It is the 1st accused who gave me the numbers threatening her on phone and those are the numbers I gave to CIU.  On 3/8/2013 the 2nd accused(appellant) and the deceased were traced while travelling from Eldoret to Nakuru and operation lounged at Eveready and all vehicles stopped.  Since we already had the names of the persons we were looking for everybody stopped was asked for their identification cards and that’s when the 2nd accused(appellant) and the deceased were arrested.” (emphasis mine) …The complainant and turn boy identified the 2nd and 3rd accused and the 4th accused was charged jointly with the others with this offence.”

He later caused the appellant to be charged with this offence.  On cross examination he said;

“I don’t know the relationship between 1st and 2nd accused.  The complainant didn’t talk to 2nd accused.  So he couldn’t identify his accent.  The 2nd accused was driving the saloon car according to the complainant.  The driver identified the 2nd accused at the point of hiring the motor vehicle.  The complainant was assisted by motor bike operators to Mwariki Police Station.  I can see Rasiene said he met the complainant and boda boda operators.”

11. It is with this evidence in the backdrop that I will look at the rest of the evidence.

According to PW1 he and PW1 were hired to move a certain lady (1st accused) from Pius Muiru Area to Salgaa on 26th July 2013.  They met this lady while she was inside a saloon car which they alleged was driven by the appellant.  That was at 10. 00 a.m.  It is not clear what time the offence was committed but the PW1 and PW2 testified that upon being hired they were directed to place in Zaburi, where they found saloon car in front.  PW1 gave the driver of the saloon full lights but what followed was an attack, by people who came from inside the car who beat them up and bundled them into the saloon car, drove around with them and dumped them.  PW1’s testimony was that he identified the appellant’s facial looks and described him to the police.  However on further cross examination he retracted this and said he did not give any description to the police, but registered their faces in his mind, physical appearance and accent.   He also said he lost consciousness and came to at Mwariki Police Station, clearly contradicting PW6 who testified that he was conscious, and was able to leave the scene for the police station.

12. Be that as it may, it is clear from the evidence of PW6 and PW7 that no description of the attackers was given to the police, and neither was there any record either at the initial report or before the arrest of the appellant that the complainant on any witness would be able to identify the attackers if he saw them.  The investigating officer also testified that he had names of the suspects, and that is how he identified the appellant, through his identity card.  However, he produced no evidence at all to demonstrate how he came to know the full names of the suspect he was looking for, to be the appellant herein.

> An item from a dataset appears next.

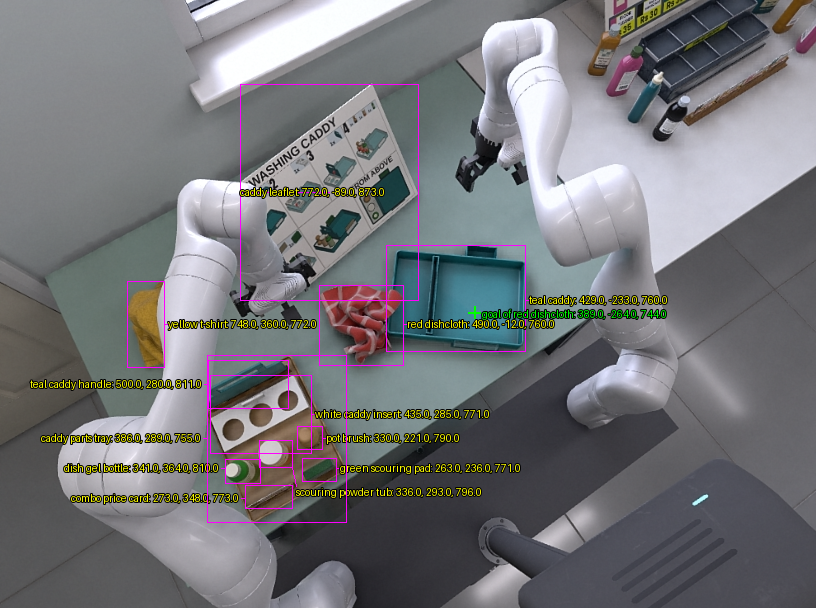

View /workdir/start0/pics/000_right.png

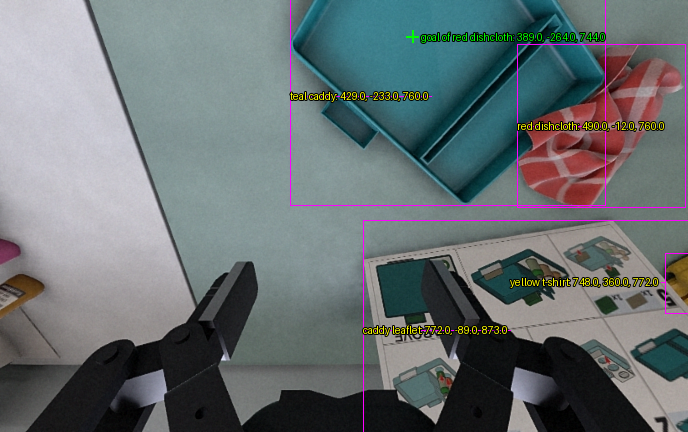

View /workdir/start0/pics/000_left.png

13. The testimony of PW3 the turn boy throws a spanner in the prosecution’s case with regard to identification.  He claimed that he clearly saw the second accused, the appellant herein twice, and the second time, that it was the appellant who hit him and threw him out of the lorry.  His evidence contradicts that of PW1 in this respect.  PW1’s testimony was that at the robbery it is the appellant who drove the saloon car, that the conductor PW3 was pulled out of the lorry and beaten up by another man, the investigation officer PW7 testified that the person who attacked PW3 was the person who had presented himself as the brother of the lady who was moving house, the same person who directed them right into the trap.

14. Clearly at this point, it is already clear that there were several persons who did different things, which were attributed to the appellant, in addition PW3 testified that he heard people calling the appellant “Simon”.  According to the I.O this was not the appellant’s name as it was not told to the police.  He testified that the appellant drove the motor vehicle, at the same time gave him an alcoholic beverage to drink.  Yet in PW7’s testimony there was nothing about the appellant driving the motor vehicle from the scene of the robbery.  PW3 confirmed he did not know how the appellant was arrested, but identified him in an identification parade.  He testified that he recognized the appellant while at the same time saying that he was drugged and passed out for hours and contrary to the evidence of PW6 he said he regained consciousness before PW1, the driver.

15. Again, clearly from PW3’s testimony he did not give the police any evidence on which they could arrest the appellant.  According to PW7 the appellant was arrested upon information obtained by the “CIU”, yet no one from this “CIU” testified, and he did not produce that evidence in court.

16. PW1 testified that he was able to register the physical appearance, facial appearance accents of the appellant, nowhere in the evidence of identification did he mention this in Maitanyi v Republic [1986] eKLR the court stated’;

i. There is a second line of inquiry which ought to be made and that is whether the complainant was able to give some description or identification of his or her assailants, to those who came to the complainant’s aid, or to the police. In this case no inquiry of any sort was made. If a witness receives a very strong impression of the features of an assailant, the witness will usually be able to give some description. If on the other hand the witness says that he or she could not identify or recognise the person, then a later identification or recognition must be suspect, unless explained. It is for the magistrate to inquire into these matters.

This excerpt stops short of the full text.